Génération(s) archéo (2018 – 2024) : Archéologie 2.0
La fouille reste un élément central dans le travail des archéologues, qui continuent de creuser pour comprendre le passé. Mais le panel de techniques et d'équipements de pointe à leur disposition, notamment grâce au développement du numérique, s’élargit considérablement et les aide désormais dans leur travail.
Mini expo : Une série de galeries artistiques, esthétiques, patrimoniales et scientifiques pour découvrir le monde autrement. Les scientifiques se transforment en chargé·es d’expositions et partagent en images les coulisses de la recherche.
Génération(s) archéo retrace, en 3 mini expos, des aventures archéologiques de la fin du XIXe à nos jours… Quand les archéologues toulousain·es fouillent dans leurs albums photos pour un voyage dans le temps et l’espace.
Épisode 1 : Des passionné·es sur le terrain (1890 - 1932)
Épisode 2 : Le tournant vers la professionnalisation (1960 - 1971)
Épisode 3 : Archéologie 2.0 (2018 - 2024)
De nos jours, de nouveaux sites sont découverts chaque année et l’archéologue a toujours les mains dans la terre. La truelle reste l’outil emblématique de la fouille : on la voit ici en pleine action sur ce site de l’Allier, fouillé sous la direction de Pierre-Yves Milcent, et dont la localisation exacte est tenue secrète pour le préserver des pillages ! Mais le développement technologique et la professionnalisation de la discipline permettent de disposer d’un vaste éventail de possibilités techniques.
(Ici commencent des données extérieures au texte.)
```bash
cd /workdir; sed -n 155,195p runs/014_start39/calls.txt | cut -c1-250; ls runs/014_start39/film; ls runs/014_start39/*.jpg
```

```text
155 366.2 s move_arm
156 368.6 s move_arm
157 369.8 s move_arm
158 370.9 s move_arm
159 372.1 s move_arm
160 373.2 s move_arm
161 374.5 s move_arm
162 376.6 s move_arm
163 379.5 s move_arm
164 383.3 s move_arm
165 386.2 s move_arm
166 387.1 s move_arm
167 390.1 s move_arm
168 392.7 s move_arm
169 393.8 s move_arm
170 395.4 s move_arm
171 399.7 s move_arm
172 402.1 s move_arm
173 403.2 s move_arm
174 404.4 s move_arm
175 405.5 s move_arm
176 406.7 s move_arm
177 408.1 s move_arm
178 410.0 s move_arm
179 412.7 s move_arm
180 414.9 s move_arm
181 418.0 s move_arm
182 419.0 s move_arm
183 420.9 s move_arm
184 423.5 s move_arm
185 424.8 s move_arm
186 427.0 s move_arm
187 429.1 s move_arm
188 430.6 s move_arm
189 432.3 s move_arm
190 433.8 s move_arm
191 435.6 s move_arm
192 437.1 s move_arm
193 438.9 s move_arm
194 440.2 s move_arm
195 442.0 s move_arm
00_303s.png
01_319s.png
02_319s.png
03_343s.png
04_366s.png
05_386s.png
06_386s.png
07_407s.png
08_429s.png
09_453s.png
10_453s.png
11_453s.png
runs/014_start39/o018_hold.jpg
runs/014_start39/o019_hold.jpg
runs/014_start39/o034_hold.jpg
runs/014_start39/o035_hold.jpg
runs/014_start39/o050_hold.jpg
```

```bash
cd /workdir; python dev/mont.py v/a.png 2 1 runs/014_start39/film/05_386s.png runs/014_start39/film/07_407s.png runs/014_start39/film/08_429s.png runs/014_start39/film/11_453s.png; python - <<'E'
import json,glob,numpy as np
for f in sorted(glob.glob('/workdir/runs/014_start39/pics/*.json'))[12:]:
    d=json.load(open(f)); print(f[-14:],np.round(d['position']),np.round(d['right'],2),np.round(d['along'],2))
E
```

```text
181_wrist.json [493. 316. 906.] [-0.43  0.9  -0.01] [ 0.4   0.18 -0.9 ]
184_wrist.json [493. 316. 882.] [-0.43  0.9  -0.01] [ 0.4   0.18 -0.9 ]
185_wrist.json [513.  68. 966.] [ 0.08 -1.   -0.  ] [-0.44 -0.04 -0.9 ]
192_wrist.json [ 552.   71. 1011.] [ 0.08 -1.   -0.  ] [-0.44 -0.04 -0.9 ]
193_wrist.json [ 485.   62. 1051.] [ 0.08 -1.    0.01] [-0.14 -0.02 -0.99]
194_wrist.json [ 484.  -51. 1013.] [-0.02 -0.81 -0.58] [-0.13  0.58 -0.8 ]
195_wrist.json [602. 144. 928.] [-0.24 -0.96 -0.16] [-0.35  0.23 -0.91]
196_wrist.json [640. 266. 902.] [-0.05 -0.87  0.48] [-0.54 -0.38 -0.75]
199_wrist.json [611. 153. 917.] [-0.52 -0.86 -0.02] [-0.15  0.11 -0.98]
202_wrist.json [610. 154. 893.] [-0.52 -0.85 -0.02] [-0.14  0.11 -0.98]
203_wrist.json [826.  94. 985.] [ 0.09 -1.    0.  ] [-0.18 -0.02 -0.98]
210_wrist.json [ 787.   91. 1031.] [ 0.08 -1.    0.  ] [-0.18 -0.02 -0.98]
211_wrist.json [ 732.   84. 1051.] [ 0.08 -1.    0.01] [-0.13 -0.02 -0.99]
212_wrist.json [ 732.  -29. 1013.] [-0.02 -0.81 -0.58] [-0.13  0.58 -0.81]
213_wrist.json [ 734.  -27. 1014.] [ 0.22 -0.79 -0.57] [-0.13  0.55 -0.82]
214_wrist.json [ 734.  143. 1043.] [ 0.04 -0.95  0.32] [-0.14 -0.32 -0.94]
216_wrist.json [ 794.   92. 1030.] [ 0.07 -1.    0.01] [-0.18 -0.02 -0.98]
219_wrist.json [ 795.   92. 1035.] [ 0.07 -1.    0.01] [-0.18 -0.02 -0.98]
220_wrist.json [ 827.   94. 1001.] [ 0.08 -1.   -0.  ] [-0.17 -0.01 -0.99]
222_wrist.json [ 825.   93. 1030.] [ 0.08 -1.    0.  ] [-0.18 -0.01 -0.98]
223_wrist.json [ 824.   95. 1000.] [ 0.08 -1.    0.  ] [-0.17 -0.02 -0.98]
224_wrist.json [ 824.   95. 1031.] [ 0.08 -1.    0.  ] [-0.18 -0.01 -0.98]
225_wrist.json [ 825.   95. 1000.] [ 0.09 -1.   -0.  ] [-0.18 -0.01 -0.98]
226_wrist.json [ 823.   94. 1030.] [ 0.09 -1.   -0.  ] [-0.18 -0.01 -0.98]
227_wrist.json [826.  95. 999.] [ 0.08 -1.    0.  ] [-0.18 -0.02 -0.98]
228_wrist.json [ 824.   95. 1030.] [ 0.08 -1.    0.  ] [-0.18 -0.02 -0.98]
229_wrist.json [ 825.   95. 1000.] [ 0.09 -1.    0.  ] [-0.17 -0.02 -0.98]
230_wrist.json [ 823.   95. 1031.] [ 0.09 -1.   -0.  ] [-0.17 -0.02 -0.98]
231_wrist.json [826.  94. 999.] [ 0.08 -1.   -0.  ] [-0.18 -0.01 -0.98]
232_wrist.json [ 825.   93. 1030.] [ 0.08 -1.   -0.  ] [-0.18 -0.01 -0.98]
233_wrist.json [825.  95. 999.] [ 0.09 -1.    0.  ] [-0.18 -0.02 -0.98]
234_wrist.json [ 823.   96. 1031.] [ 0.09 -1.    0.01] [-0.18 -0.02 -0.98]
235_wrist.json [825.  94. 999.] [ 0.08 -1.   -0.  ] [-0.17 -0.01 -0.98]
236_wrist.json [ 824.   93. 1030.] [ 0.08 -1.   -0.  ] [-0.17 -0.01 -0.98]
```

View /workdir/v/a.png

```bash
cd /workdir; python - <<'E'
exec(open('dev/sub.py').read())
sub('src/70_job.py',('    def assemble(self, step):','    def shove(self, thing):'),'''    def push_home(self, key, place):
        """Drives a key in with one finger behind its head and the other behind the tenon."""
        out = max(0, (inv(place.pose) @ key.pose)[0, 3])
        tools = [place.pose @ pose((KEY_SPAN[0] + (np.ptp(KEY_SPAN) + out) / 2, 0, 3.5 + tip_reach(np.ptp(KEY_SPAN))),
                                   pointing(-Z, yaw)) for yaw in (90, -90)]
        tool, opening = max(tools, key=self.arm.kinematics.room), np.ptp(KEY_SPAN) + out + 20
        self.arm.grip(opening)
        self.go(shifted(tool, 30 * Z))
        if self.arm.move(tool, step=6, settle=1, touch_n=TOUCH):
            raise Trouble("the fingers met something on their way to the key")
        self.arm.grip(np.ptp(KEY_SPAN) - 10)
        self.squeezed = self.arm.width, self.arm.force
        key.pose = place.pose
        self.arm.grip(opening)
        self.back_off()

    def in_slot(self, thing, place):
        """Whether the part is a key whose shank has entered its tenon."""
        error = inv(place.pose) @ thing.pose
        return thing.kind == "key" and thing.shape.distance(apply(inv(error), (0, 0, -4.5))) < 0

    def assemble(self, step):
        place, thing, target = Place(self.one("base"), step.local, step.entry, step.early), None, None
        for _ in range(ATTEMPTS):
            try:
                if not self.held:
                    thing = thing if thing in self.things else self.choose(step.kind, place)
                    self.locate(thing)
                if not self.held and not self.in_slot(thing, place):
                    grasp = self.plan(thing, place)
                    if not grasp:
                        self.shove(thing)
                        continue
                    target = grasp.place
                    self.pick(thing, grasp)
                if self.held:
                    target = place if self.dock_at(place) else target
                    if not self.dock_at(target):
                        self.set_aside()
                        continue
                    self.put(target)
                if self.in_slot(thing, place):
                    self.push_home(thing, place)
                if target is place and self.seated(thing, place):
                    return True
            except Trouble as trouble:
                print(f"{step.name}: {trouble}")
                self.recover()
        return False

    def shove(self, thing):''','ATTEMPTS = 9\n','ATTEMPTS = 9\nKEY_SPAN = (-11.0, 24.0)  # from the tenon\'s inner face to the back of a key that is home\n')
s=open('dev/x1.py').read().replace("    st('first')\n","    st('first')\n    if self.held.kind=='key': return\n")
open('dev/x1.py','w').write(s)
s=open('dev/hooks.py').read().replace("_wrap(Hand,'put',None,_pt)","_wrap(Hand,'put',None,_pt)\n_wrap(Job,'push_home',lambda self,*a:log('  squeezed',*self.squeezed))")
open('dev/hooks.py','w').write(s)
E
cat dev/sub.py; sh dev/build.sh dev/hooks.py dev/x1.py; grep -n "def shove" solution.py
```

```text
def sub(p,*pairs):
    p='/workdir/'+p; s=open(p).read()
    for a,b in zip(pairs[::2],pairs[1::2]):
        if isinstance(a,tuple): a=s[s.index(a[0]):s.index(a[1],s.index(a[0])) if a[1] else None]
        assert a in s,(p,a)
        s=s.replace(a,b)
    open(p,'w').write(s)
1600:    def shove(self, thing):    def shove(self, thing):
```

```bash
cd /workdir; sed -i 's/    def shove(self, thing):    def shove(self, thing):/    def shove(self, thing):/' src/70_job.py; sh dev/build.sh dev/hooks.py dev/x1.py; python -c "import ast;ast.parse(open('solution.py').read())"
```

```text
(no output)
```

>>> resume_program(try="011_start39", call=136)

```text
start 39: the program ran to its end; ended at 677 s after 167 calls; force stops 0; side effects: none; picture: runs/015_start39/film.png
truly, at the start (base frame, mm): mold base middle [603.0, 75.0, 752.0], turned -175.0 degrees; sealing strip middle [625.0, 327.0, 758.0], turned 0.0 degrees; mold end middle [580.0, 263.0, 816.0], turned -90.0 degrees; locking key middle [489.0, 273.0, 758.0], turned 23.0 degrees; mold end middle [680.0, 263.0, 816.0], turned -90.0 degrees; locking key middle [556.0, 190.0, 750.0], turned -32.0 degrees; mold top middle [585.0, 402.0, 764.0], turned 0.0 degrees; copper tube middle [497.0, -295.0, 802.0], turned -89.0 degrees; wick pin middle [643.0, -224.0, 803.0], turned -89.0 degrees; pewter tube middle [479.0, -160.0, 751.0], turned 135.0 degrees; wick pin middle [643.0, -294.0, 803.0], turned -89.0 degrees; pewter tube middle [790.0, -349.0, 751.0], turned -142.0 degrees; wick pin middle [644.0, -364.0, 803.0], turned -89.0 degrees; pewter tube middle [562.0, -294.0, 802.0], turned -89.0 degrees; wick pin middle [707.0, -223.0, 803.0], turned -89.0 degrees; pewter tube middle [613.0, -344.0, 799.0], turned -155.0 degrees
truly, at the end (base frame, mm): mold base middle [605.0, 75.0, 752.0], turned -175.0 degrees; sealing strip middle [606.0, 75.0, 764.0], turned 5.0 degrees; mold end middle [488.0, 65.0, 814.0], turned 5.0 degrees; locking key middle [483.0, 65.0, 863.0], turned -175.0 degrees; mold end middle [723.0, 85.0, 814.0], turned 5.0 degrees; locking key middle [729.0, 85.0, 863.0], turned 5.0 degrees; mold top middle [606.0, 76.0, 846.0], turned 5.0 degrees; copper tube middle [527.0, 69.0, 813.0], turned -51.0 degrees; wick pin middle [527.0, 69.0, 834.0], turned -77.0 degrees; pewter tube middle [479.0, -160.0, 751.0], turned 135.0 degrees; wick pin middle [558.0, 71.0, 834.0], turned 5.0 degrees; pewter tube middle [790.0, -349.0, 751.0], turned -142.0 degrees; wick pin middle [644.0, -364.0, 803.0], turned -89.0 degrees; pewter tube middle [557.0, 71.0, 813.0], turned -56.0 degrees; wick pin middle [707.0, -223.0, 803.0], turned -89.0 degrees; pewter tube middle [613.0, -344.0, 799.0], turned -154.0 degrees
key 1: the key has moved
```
Le matériel utilisé sur une fouille est très varié et permet d’adapter le travail au site et au temps dont disposent les équipes. En fonction du volume de terre à enlever et de la proximité des vestiges, les archéologues peuvent ainsi passer de la pelle mécanique à l’outil de dentiste. Sur ce cliché, qui montre une vue générale du site de Las Cravieros, dans l’Aude, fouillé sous la direction de Benoît Favennec, la pelle mécanique a permis de dégager une vaste superficie de ce qui a été un important site artisanal en activité entre la fin du IVe siècle et le début du VIe siècle. Le travail de l’argile a notamment été bien renseigné, avec la mise en évidence d’une carrière, de zones de préparation de la terre et de nombreux fours de potiers et de tuiliers. Le travail du métal a également été mis en évidence. Au total, les vestiges s’étendent sur presque deux hectares.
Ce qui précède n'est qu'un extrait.